October 20, 2018

Harriet Tubman was an abolitionist and humanitarian most well-known for her role as a conductor in the Underground Railroad. She was also a women’s suffragist, civil rights activist, nurse, spy and soldier. To this day, Tubman is one of only a few women in US history to have led an armed expedition.

You may wonder… why profile Tubman now? Two reasons – first, a biopic feature-length documentary on Tubman is currently being filmed in my backyard of Central Virginia. Second, she’s exactly the kind of leader we need today.

Harriet, the film

The team of producers and directors felt it was a long overdue time to share her inspiring story.
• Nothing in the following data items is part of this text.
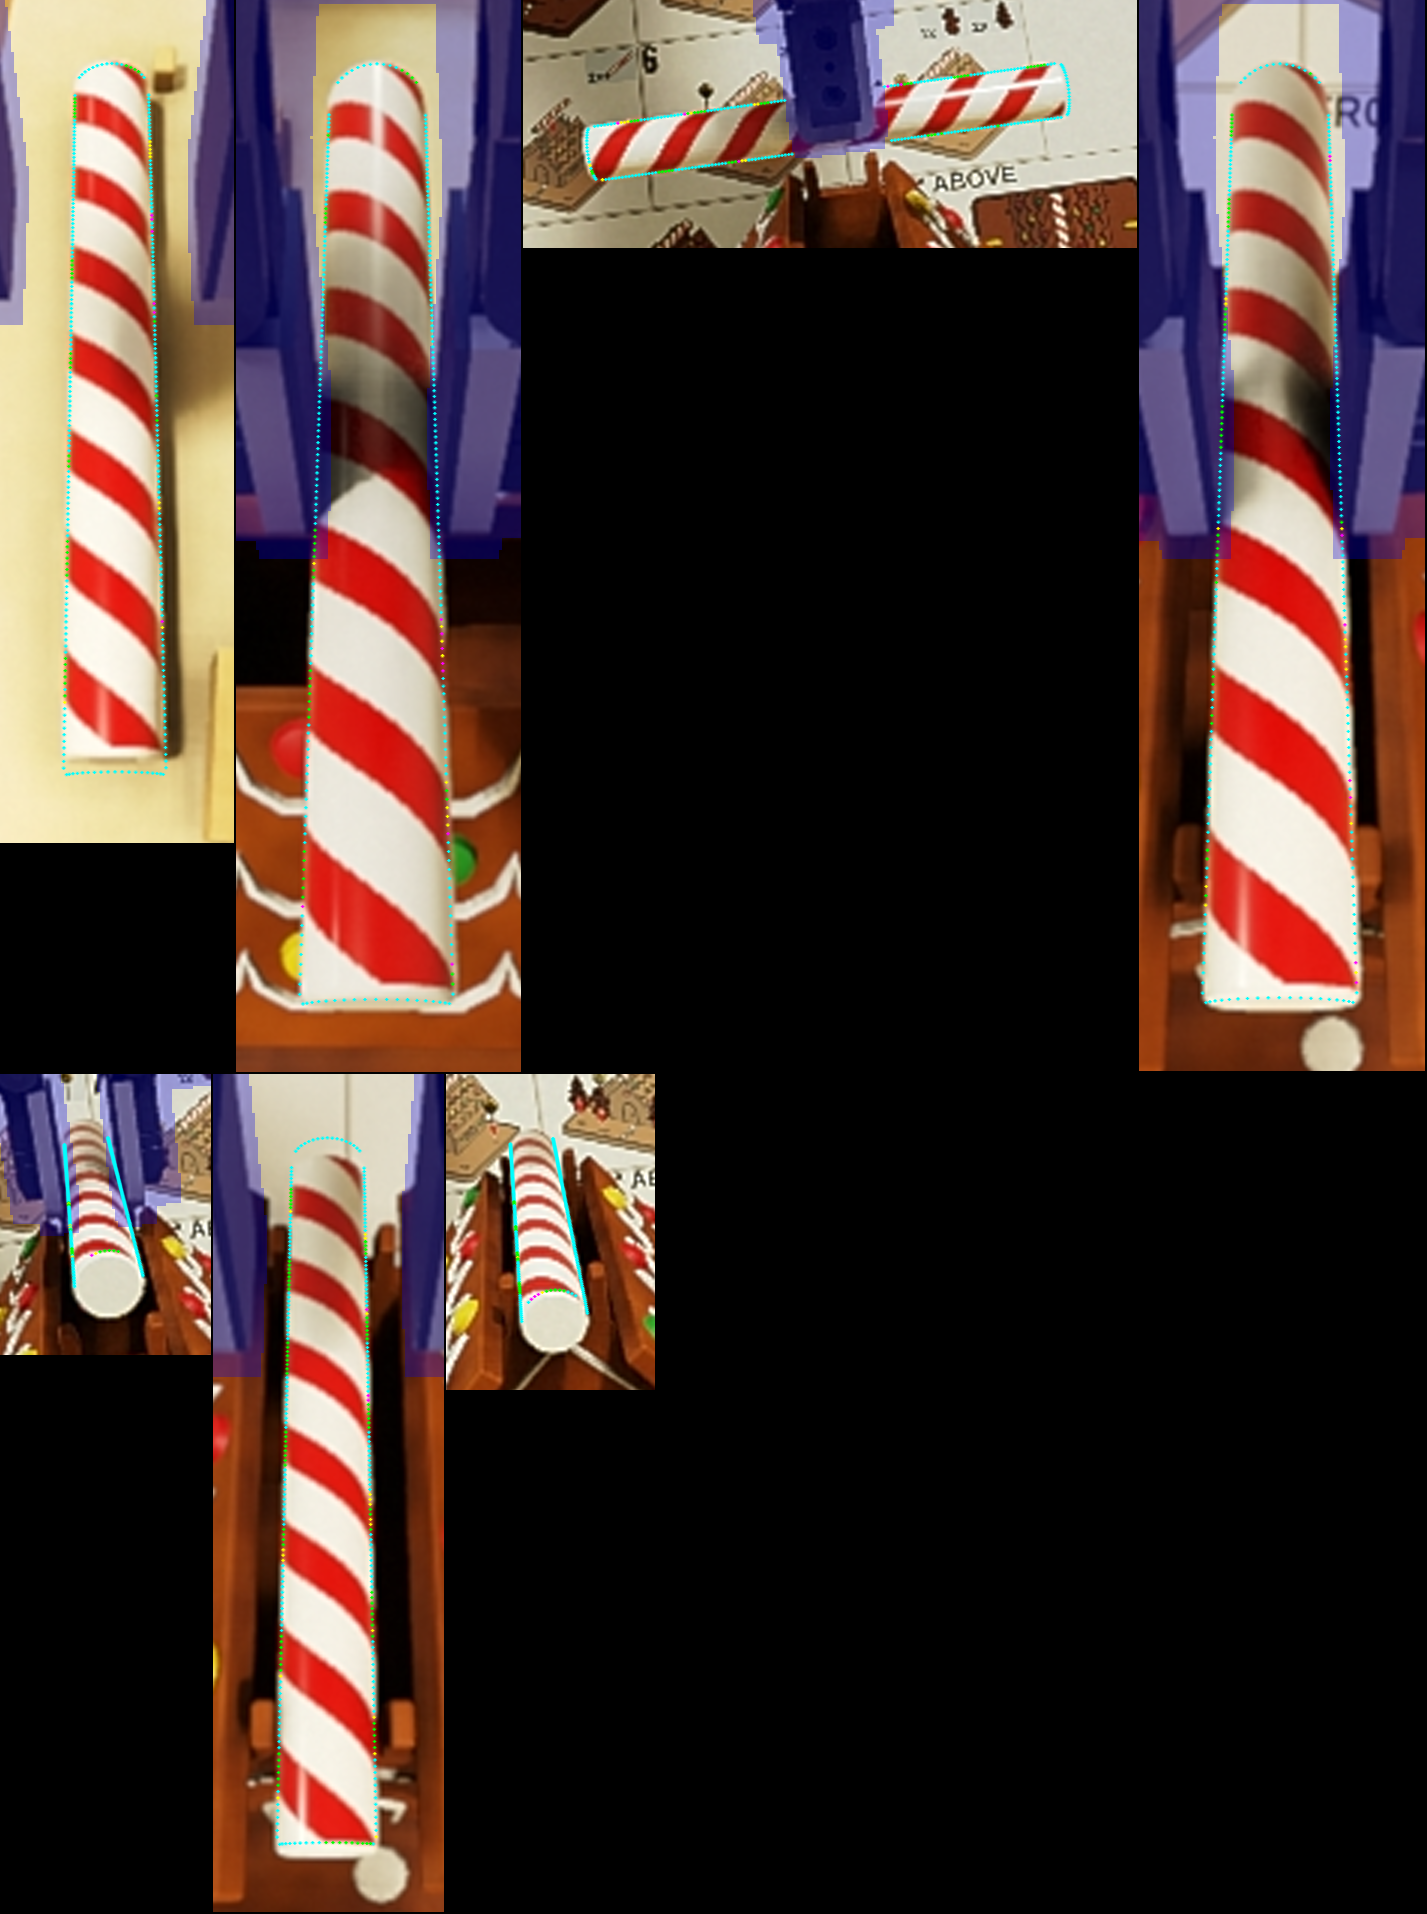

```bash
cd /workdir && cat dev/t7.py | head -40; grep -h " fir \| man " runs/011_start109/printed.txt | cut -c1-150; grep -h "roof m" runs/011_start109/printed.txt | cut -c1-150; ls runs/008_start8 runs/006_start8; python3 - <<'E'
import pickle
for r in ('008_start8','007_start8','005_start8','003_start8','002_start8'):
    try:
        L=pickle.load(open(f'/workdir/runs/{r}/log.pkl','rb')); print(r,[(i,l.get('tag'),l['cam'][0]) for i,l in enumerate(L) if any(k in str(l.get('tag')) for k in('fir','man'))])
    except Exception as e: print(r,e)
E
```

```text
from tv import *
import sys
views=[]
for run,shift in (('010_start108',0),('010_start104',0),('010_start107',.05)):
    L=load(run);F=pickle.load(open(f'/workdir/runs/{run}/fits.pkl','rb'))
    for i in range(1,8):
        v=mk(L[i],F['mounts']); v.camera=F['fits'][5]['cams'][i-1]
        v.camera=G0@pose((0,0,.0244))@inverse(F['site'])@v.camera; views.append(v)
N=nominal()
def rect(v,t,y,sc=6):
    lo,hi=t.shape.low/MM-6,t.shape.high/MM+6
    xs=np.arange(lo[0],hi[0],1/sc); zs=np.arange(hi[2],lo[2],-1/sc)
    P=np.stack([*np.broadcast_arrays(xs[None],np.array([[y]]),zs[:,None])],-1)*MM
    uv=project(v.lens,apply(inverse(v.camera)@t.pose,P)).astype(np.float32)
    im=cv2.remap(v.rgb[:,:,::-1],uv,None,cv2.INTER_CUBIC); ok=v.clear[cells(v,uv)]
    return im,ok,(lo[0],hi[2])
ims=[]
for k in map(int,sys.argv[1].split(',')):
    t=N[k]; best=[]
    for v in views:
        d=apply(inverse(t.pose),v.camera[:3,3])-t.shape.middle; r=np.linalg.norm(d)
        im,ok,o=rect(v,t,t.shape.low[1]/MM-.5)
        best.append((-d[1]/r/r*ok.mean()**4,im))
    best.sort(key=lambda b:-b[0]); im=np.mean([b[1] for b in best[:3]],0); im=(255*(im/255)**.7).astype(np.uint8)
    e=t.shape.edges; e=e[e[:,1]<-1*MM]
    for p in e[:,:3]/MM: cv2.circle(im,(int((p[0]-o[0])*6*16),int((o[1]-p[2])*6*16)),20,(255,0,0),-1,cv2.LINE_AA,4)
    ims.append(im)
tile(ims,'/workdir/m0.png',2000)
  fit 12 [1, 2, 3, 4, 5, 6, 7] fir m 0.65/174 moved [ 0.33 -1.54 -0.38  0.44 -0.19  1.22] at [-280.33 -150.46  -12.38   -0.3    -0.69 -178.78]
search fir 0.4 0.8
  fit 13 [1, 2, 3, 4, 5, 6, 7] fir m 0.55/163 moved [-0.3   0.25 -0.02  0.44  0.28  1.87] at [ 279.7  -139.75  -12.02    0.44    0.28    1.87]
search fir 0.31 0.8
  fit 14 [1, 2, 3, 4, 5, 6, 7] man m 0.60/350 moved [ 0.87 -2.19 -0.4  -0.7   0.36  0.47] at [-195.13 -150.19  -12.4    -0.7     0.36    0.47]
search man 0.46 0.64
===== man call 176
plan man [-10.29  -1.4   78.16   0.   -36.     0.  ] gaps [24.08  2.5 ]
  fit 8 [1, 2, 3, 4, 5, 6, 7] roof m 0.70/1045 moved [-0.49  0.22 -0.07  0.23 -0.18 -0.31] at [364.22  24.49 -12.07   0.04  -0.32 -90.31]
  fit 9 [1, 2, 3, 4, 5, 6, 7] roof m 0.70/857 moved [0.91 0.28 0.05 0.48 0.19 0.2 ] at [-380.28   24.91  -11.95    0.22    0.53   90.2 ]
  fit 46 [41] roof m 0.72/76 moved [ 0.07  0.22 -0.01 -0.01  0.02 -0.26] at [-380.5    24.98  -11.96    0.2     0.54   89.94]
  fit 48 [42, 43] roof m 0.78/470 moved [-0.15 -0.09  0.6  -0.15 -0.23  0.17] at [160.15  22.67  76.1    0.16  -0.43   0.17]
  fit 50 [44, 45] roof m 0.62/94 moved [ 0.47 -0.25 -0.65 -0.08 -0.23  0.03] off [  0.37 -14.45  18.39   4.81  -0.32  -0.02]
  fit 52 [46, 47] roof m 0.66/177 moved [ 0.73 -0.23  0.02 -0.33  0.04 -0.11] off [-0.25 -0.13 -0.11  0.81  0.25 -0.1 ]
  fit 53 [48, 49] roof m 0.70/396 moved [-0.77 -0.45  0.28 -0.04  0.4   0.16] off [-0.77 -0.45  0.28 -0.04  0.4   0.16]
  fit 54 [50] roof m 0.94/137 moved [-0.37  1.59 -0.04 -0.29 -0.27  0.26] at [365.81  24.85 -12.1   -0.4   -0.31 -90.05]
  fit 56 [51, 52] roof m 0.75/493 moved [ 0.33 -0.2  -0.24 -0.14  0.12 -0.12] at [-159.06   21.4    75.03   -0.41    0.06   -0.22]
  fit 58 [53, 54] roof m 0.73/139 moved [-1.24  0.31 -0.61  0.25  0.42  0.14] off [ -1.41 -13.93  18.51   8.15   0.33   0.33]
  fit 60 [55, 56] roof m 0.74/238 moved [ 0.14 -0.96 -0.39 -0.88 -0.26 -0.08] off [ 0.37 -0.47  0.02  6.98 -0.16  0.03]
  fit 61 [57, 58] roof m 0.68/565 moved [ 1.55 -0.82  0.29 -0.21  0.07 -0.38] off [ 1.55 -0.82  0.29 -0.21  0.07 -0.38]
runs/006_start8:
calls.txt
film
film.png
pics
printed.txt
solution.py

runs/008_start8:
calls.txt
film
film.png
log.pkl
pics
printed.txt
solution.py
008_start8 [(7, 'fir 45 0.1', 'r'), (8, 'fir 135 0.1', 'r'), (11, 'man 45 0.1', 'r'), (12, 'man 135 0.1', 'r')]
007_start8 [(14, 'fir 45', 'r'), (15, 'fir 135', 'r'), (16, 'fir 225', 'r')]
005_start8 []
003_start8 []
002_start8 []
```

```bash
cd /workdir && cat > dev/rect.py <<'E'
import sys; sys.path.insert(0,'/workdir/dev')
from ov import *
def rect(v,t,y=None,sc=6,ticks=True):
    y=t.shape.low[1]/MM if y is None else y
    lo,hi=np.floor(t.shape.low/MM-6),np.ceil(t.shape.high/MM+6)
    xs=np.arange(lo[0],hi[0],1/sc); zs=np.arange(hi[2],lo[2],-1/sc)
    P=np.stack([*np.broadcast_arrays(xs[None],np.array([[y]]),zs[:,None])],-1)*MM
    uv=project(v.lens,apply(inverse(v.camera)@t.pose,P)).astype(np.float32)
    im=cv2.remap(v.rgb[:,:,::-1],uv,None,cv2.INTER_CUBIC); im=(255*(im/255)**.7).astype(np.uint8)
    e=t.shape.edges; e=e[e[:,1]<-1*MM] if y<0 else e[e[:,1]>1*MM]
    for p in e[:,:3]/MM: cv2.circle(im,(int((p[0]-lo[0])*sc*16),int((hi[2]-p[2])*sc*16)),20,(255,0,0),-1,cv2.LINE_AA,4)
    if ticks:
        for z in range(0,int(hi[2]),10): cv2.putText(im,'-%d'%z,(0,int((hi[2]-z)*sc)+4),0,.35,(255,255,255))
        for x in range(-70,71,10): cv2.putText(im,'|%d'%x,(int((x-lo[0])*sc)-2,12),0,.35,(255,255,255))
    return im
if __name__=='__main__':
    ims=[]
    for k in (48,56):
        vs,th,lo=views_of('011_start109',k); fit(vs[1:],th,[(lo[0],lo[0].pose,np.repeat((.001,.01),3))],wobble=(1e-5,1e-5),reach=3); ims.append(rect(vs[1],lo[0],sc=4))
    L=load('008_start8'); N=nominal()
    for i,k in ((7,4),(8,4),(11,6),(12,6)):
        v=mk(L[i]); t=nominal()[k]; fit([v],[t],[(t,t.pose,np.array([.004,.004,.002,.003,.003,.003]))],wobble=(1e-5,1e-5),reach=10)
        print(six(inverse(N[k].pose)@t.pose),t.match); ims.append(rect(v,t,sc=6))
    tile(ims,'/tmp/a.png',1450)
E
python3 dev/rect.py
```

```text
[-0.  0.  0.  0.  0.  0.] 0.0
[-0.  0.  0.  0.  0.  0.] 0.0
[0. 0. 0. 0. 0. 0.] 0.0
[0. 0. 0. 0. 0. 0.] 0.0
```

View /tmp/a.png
“While Harriet Tubman is a household name, most people don’t know the breadth of her story.”
~ producers Debra Martin Chase and Daniela Taplin Lundberg

Documentaries have a way of telling the backstory, the facts and details behind the information in history books and news articles. These are important pieces of the whole story, and they are the deeper truths that need to be seen and heard for today’s citizens to understand the complete picture. And, films convey emotions that allow viewers to have a relational and empathetic understanding of experiences beyond our own.

Harriet, the leader

Tubman was brave beyond comprehension, and fearlessly true to what she knew to be right. She was the kind of leader our world often only sees when the stakes are highest, causing those who seem powerless to step into the breach when those in power don’t. Tubman, and others like her, are not the leaders that wait for the tipping point of popular support. They are the rogue leaders that see an injustice and a job to be done, and risk their lives for what they know to be right and moral. They do not fret over agreeability, promotability, popularity, or electability, and their notion of self-preservation does not hold them back. In fact, they see their just actions as a part of their self-preservation – they could not live with any other choice.

What a perfect time for this documentary. Could we all – those in power and those who are not (yet) –  manifest a bit of our inner Harriet Tubman?